Reddit IconCurious_Party_4683
8 months ago

Eero is pretty good. it has both 2.4 and 5 ghz. mesh networking so you get super strong signal everywhere. including the bathrooms lol. easy to set up as seen here [https://youtu.be/ooGnTxTXmRg](https://youtu.be/ooGnTxTXmRg) basically you need ethernet backhaul as mentioned

9 months ago

Eero is pretty good. it has both 2.4 and 5 ghz. mesh networking, with ethernet backhaul, so you get super strong signal everywhere. including the bathrooms lol. easy to set up as seen here [https://youtu.be/ooGnTxTXmRg](https://youtu.be/ooGnTxTXmRg)

Reddit IconJust_Cupcake_4669
6 months ago

Personally, I don't think the privacy fair is a big deal in the Asus.
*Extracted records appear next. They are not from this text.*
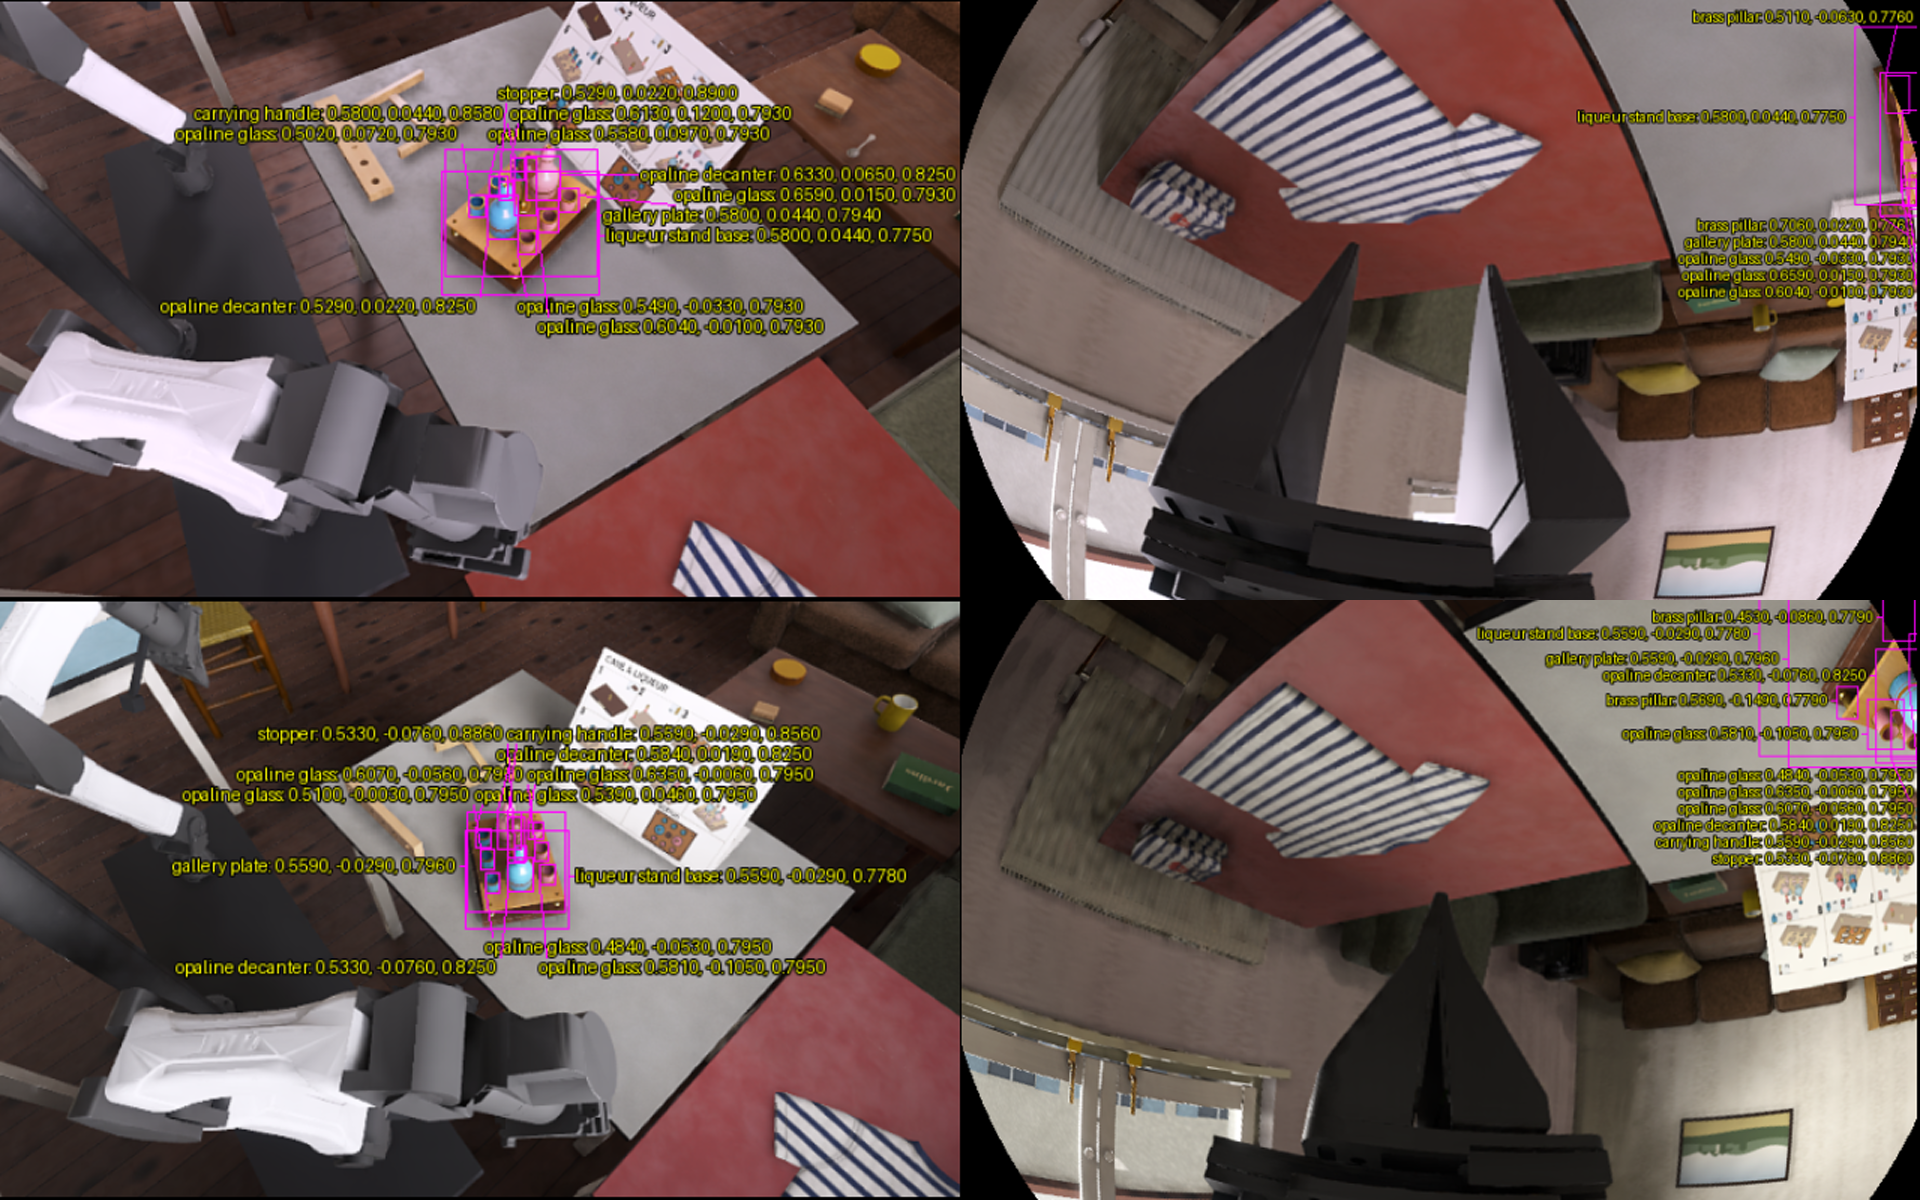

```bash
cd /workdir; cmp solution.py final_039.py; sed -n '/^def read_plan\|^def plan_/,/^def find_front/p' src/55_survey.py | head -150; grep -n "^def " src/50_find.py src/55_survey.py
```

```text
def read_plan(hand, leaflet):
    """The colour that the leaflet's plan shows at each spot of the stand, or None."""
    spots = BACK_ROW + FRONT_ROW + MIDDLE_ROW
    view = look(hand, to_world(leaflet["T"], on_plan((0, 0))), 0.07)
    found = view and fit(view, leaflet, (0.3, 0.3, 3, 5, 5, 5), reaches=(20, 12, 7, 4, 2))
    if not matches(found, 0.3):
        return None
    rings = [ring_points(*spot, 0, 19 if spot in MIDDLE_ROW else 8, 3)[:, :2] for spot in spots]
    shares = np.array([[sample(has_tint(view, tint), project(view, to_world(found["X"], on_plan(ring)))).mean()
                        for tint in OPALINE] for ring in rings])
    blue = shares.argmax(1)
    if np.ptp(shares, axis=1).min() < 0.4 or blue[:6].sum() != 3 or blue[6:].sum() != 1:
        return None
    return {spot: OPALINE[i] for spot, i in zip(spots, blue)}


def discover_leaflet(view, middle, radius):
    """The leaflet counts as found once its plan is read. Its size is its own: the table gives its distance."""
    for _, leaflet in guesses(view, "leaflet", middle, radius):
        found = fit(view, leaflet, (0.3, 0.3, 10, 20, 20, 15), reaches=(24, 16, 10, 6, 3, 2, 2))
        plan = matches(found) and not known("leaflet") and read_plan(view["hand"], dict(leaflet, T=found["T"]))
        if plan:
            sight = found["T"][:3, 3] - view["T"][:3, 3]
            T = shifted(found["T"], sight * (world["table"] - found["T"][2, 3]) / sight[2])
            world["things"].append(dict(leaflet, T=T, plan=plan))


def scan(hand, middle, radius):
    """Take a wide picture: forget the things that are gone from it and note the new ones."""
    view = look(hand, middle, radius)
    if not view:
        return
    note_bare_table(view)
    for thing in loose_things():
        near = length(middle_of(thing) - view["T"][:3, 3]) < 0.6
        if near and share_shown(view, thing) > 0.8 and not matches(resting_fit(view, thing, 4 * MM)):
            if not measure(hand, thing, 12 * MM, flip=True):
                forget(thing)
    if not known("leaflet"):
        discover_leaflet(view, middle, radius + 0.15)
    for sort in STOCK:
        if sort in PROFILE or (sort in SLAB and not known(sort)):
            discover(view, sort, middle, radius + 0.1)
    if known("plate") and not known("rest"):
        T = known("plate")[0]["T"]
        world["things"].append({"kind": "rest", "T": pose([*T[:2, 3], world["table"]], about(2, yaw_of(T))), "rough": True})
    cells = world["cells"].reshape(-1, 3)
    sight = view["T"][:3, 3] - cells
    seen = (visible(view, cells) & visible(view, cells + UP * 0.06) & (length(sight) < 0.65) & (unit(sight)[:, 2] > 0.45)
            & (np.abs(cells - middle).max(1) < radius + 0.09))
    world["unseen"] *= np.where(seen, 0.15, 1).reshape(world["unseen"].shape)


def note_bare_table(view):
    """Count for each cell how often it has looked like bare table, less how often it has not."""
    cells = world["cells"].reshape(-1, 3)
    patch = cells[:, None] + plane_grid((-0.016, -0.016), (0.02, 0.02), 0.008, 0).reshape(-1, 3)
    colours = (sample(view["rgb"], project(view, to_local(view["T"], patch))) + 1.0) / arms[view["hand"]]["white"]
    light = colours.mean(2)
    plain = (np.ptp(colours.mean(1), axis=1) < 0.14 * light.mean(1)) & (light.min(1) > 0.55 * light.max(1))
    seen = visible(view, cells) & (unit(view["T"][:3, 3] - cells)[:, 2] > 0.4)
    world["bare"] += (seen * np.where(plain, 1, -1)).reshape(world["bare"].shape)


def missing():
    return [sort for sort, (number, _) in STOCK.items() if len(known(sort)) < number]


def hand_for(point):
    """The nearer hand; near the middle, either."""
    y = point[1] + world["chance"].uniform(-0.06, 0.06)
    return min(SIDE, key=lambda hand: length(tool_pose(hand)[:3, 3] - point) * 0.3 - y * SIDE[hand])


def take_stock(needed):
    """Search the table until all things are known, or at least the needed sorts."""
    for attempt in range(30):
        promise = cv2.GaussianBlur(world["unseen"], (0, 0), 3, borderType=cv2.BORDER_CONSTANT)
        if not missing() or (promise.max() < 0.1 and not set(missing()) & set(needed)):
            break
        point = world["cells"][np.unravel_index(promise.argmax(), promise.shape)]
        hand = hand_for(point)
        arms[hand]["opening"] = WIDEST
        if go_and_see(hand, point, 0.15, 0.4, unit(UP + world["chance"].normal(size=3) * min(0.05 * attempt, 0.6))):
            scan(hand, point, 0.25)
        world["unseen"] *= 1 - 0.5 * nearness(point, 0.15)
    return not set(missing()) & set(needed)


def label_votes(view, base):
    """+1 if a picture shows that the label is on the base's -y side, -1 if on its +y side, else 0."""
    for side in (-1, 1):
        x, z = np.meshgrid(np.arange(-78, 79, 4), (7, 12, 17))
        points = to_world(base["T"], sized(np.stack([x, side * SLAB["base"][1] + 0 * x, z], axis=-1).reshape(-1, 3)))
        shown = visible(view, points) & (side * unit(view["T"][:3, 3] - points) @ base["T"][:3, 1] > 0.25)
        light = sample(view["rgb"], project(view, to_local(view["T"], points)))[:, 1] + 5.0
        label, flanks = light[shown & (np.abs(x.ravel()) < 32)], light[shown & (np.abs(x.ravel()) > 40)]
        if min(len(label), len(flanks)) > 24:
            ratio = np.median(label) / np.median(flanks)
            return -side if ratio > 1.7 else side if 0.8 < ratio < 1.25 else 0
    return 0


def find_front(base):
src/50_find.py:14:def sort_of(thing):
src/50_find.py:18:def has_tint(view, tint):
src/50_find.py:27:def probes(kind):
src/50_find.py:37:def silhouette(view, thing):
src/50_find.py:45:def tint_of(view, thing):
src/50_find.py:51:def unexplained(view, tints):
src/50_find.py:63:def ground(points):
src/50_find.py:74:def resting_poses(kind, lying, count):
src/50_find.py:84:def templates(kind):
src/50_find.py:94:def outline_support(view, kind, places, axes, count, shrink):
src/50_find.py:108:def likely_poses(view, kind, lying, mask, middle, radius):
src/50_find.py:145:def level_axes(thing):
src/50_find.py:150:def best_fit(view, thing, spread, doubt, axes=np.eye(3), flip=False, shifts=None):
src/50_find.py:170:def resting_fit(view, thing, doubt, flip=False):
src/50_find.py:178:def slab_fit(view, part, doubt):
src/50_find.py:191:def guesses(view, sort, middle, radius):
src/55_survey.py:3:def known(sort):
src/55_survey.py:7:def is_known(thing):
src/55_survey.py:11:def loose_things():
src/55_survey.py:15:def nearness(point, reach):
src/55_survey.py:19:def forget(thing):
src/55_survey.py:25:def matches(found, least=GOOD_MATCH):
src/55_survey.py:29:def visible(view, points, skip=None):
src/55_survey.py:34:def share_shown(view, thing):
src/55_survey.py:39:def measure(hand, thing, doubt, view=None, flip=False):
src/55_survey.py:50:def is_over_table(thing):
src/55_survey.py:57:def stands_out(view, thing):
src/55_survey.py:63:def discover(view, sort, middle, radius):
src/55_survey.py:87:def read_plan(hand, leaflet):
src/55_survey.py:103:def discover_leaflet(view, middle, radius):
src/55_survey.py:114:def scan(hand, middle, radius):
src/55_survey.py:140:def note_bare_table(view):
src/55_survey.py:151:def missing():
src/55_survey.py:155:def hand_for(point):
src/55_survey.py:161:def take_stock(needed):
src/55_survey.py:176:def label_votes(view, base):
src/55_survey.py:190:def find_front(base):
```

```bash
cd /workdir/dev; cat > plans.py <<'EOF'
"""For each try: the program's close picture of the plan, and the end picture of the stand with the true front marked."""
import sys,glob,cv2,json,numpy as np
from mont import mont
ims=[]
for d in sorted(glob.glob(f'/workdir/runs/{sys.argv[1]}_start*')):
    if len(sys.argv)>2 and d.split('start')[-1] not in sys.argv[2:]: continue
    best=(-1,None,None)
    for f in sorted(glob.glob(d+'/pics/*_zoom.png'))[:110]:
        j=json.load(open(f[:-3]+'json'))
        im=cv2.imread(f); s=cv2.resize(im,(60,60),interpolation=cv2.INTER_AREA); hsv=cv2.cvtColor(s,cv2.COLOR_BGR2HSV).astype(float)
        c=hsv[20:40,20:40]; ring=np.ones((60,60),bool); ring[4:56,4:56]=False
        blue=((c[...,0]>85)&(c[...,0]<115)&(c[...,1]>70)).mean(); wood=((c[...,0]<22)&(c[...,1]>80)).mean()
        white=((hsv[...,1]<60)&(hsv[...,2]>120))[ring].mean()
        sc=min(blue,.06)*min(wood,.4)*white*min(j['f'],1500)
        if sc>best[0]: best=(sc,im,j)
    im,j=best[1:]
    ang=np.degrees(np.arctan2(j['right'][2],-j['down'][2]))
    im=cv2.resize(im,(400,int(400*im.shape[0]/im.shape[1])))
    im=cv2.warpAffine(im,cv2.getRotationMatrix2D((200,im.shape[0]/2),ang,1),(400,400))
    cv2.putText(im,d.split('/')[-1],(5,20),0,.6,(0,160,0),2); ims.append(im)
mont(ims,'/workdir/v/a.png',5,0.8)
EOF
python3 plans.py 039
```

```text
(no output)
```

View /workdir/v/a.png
You don't actually have to use the AI protection (which is the trend micro part) and honestly you probably don't need to, given what you're describing. However, there may be sometime better: "Not looking for poweruser/enterprise solutions, just something that works out of the box for heavy normie use." Your use case is literally what Eero is made for. It's now owned by Amazon and just works out of the box--and works really well. The downside? You can't do very much power user/Enterprise things. I have been struggling with Asus Wi-Fi for a few years and bought the Eero's on a black Friday sale to try. I get great signal strength everywhere I need it, and then some. I'm only frustrated with it, because I do need/want power user features. However I am debating just letting it be, because it works so well. You'll probably be ok with just one Eero unit, but you can always add super easily down the road, if you need to. With one LAN device, you're covered with one Eero. Any more on top of that, and you'll also need a cheap switch to add ports. Look at either the Eero 7 or Eero 7 Pro. Good luck!

5 months ago

If you're looking at mainstream consumer cameras, yes. Unifi had the added benefit of also being able to directly manage and save video feeds from prosumer cameras that can run locally. I'll also second that you don't need to worry about complexity with Unifi. It can be straightforward unless (or until someday you decide) you want more complexity. It will grow with you. Edit to add that Eero is definitely the easiest to setup/deploy, but comes at a high price point with limitations that you may not like down the road. You can only temporarily restrict radio bands (2.4/5 GHz). You can't have more than one primary, and one guest network. You also have to pay for many security features or network monitoring features. With Unifi, you can start with perhaps their UDR7 as a combo gateway/access point, and expand with an many U7 Lites or similar, if you find you need more coverage. That might work out cheaper than the Eero, depending on what area you're trying to cover.